From Old English 'ead' (prosperity) and 'sele' (hall), meaning noble one's hall or wealthy estate.
Edsel is a name of uncertain Old English origin, likely derived from a place name or personal name combining elements meaning "noble" or "prosperity" (from "ead") with a suffix suggesting a hall or slope. It appears in English records from the medieval period onward as a surname, following the common pattern of place-derived family names that occasionally migrated back into given-name use. The name gained its greatest visibility in the early twentieth century as the given name of Edsel Ford, the son of Henry Ford and president of Ford Motor Company from 1919 until his early death in 1943.
Edsel Ford was by most accounts a man of genuine artistic sensibility and business acumen who was perpetually overshadowed by his domineering father, unable to fully exercise his vision for the company. In a cruel twist of posthumous reputation, Ford named a new automobile line after him in 1957 — and the Ford Edsel became one of the most celebrated commercial failures in American business history, a byword for expensive miscalculation. Within a few years, "Edsel" had entered the American vocabulary as a synonym for a flop, a fate few given names have suffered so specifically.
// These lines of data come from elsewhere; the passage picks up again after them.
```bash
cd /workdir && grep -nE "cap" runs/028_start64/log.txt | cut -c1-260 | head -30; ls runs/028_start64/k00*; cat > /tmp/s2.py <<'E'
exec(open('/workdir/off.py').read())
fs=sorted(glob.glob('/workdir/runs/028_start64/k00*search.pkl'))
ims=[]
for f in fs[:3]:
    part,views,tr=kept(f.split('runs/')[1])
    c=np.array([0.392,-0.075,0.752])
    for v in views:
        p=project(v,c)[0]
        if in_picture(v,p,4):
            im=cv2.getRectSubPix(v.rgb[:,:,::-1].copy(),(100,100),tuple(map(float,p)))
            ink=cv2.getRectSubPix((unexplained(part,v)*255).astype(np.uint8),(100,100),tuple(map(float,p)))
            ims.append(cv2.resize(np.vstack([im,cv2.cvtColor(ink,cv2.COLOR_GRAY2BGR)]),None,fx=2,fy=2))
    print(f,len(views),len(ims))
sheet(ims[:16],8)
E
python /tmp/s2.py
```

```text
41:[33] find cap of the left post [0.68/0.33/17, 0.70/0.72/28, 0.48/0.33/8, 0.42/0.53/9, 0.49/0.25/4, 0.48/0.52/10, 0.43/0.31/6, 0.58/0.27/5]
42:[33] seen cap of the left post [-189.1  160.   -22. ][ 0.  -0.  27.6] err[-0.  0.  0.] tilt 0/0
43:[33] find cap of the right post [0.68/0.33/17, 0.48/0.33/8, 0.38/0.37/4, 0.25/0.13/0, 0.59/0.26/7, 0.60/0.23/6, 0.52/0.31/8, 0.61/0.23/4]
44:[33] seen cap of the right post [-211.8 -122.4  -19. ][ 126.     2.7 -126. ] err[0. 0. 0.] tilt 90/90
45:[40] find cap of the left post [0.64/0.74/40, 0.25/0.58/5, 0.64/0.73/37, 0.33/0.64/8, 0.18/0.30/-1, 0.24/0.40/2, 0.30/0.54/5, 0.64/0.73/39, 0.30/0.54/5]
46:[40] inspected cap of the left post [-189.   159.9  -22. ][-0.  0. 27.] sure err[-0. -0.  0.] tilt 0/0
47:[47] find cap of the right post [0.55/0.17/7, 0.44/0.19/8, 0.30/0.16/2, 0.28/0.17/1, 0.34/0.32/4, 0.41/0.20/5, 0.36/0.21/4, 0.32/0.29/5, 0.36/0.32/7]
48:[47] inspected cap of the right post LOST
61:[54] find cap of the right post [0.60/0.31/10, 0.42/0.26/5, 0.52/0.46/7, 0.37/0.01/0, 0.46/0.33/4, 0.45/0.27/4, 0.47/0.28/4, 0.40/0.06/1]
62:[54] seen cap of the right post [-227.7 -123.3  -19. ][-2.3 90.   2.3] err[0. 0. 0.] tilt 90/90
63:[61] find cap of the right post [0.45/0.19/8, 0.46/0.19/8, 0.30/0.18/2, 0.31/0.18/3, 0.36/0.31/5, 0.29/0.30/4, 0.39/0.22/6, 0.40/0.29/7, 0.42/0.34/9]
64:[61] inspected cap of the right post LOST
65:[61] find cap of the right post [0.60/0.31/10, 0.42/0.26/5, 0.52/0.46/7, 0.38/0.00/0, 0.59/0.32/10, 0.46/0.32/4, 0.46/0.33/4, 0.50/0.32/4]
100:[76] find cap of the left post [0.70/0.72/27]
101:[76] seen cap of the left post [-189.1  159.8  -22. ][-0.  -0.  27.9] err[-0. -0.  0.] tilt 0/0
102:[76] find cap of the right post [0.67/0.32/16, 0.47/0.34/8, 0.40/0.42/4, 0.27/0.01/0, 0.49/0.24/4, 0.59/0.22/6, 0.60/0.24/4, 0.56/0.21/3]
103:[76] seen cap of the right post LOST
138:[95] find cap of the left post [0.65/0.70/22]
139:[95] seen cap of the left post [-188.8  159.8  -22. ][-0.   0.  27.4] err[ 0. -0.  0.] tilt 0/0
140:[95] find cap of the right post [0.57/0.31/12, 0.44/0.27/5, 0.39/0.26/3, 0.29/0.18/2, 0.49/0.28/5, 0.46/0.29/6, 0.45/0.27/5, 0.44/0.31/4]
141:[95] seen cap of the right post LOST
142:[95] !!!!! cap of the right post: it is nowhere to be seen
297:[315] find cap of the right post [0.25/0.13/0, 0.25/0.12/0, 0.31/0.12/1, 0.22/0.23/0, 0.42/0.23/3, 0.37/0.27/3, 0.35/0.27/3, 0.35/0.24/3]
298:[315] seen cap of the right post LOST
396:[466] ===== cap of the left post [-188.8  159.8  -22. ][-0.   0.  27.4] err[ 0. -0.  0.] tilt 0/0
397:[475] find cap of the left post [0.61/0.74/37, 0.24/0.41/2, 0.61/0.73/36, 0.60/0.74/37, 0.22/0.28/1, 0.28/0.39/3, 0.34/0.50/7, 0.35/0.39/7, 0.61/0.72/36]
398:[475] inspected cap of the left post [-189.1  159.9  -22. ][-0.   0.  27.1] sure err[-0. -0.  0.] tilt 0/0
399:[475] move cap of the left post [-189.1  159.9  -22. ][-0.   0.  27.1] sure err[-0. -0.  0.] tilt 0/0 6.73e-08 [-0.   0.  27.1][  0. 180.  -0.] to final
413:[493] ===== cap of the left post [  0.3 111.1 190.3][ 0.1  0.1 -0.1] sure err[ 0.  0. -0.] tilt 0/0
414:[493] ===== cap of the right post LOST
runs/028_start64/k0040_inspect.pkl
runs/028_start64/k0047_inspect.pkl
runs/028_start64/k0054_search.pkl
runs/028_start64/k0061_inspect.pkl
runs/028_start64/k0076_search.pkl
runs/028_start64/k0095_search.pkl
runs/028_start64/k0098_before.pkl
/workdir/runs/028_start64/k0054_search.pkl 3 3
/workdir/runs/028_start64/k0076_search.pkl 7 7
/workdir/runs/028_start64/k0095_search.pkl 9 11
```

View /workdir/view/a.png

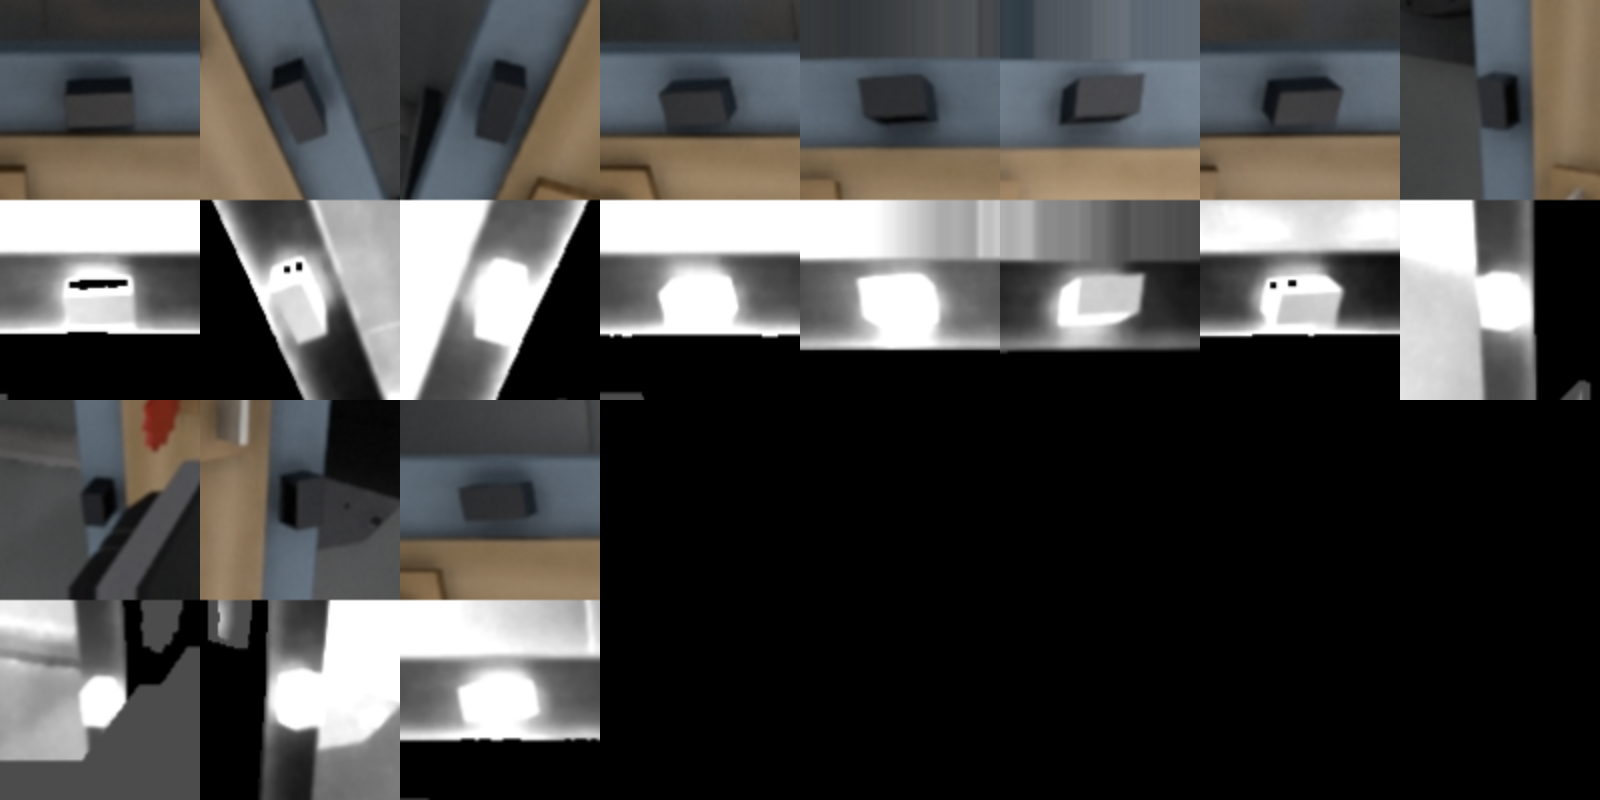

Before the automotive disaster, Edsel was a perfectly respectable if uncommon name with a solid Anglo-Saxon pedigree. In recent decades, some naming enthusiasts have begun to reclaim it, drawn to its chunky, vintage sound and the rehabilitated legacy of Edsel Ford himself, whose championing of industrial design and the arts has received more sympathetic treatment from historians. It remains a bold choice — a name that carries a story whether the bearer knows it or not.